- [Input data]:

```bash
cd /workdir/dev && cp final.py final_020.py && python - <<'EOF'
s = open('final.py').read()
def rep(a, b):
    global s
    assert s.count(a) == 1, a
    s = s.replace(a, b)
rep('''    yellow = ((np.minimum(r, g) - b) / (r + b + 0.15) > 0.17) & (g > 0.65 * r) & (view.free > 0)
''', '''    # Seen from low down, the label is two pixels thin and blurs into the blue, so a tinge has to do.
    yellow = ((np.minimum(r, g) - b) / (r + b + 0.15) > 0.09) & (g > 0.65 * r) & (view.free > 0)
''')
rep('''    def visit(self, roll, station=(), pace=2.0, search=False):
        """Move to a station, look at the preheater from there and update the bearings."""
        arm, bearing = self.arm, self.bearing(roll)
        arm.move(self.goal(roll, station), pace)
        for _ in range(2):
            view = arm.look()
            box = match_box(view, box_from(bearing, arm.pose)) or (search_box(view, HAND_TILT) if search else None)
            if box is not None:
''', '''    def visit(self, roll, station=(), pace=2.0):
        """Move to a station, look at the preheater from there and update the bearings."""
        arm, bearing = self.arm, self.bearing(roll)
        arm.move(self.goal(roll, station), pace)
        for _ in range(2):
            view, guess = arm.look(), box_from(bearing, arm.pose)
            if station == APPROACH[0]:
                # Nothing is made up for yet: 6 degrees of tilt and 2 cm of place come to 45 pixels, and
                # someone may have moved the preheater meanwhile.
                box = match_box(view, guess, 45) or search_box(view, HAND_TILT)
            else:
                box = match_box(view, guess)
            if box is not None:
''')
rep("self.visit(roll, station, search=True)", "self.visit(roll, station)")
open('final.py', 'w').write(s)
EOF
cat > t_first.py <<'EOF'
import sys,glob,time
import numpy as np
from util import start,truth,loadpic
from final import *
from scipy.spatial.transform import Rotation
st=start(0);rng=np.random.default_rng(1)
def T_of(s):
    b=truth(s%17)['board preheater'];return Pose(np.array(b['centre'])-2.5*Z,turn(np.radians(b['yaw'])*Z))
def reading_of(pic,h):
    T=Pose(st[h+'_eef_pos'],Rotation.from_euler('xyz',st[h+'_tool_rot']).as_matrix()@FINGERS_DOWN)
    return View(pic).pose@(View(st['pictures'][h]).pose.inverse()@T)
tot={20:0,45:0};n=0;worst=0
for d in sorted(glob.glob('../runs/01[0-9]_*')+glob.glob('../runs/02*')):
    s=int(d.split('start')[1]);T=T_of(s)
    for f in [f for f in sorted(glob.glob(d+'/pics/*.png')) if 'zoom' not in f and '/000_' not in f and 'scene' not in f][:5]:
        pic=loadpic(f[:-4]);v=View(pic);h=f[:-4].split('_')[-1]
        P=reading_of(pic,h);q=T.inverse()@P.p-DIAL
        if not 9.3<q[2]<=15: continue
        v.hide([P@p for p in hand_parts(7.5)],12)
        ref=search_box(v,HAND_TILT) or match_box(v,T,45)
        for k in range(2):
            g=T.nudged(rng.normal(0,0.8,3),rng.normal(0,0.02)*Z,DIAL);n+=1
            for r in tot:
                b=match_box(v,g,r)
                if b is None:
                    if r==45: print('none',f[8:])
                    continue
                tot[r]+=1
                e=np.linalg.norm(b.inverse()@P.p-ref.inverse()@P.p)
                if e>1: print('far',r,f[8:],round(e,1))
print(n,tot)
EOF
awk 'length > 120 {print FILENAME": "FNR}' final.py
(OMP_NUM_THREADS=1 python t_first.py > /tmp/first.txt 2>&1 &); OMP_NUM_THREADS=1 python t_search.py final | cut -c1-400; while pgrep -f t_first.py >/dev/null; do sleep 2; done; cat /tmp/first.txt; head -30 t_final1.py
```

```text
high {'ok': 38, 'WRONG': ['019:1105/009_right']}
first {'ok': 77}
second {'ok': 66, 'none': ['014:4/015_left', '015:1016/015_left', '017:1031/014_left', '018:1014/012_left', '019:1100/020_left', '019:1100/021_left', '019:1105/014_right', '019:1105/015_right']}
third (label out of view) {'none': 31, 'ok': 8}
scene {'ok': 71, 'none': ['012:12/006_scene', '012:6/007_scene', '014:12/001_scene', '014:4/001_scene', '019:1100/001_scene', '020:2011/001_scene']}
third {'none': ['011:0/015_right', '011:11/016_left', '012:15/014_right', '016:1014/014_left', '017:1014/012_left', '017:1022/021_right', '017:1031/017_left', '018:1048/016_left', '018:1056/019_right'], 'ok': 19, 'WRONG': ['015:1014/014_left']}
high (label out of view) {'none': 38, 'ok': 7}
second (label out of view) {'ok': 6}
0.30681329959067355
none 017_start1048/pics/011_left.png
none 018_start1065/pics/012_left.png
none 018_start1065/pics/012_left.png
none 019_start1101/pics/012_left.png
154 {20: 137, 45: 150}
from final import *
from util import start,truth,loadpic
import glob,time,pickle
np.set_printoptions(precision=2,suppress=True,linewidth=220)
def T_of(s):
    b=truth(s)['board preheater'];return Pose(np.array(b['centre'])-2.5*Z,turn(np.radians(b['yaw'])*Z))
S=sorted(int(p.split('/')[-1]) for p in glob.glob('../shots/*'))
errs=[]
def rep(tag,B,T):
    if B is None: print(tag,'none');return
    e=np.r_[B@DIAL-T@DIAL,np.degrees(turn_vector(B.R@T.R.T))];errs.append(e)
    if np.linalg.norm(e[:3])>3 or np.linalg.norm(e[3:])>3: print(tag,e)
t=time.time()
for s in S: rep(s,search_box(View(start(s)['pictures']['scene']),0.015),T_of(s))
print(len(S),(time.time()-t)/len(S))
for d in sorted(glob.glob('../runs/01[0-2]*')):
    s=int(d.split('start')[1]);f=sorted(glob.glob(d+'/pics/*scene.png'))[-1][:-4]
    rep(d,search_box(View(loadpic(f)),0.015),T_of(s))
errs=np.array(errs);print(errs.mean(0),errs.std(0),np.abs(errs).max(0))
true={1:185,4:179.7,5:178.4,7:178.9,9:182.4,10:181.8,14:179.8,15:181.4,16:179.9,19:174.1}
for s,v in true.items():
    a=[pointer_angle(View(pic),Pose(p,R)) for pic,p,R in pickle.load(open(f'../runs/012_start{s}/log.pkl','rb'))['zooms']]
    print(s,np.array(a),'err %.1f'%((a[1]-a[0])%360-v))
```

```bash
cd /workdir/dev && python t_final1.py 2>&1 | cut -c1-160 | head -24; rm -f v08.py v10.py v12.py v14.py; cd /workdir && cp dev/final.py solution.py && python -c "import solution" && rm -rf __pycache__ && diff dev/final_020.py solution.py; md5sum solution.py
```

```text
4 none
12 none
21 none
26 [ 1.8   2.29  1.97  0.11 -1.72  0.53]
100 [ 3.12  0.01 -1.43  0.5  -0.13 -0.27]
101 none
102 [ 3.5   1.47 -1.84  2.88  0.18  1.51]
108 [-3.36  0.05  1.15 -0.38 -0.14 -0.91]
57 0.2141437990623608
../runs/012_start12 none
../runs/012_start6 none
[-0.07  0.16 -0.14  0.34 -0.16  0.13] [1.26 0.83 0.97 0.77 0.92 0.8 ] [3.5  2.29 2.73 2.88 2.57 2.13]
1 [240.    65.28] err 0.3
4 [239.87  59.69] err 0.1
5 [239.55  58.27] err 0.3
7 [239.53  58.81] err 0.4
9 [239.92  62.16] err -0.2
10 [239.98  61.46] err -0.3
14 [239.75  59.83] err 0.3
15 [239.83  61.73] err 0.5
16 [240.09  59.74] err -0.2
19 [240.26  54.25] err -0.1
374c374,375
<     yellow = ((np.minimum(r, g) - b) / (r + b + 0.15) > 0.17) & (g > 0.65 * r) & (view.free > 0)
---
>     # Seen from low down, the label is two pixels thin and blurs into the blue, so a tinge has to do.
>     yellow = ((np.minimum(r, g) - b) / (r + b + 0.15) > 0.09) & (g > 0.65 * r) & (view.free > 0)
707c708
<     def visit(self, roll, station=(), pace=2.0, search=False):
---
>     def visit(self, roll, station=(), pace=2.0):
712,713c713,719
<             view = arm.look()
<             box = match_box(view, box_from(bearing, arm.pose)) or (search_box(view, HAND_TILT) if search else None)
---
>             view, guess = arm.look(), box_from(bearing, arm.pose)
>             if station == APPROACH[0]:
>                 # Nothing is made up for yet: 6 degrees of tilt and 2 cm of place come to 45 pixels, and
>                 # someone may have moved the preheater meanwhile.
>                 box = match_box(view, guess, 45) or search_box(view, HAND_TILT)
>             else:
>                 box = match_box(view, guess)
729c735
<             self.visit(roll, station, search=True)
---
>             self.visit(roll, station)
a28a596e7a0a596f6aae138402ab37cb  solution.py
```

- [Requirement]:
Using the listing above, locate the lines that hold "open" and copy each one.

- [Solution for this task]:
s = open('final.py').read()
open('final.py', 'w').write(s)
    a=[pointer_angle(View(pic),Pose(p,R)) for pic,p,R in pickle.load(open(f'../runs/012_start{s}/log.pkl','rb'))['zooms']]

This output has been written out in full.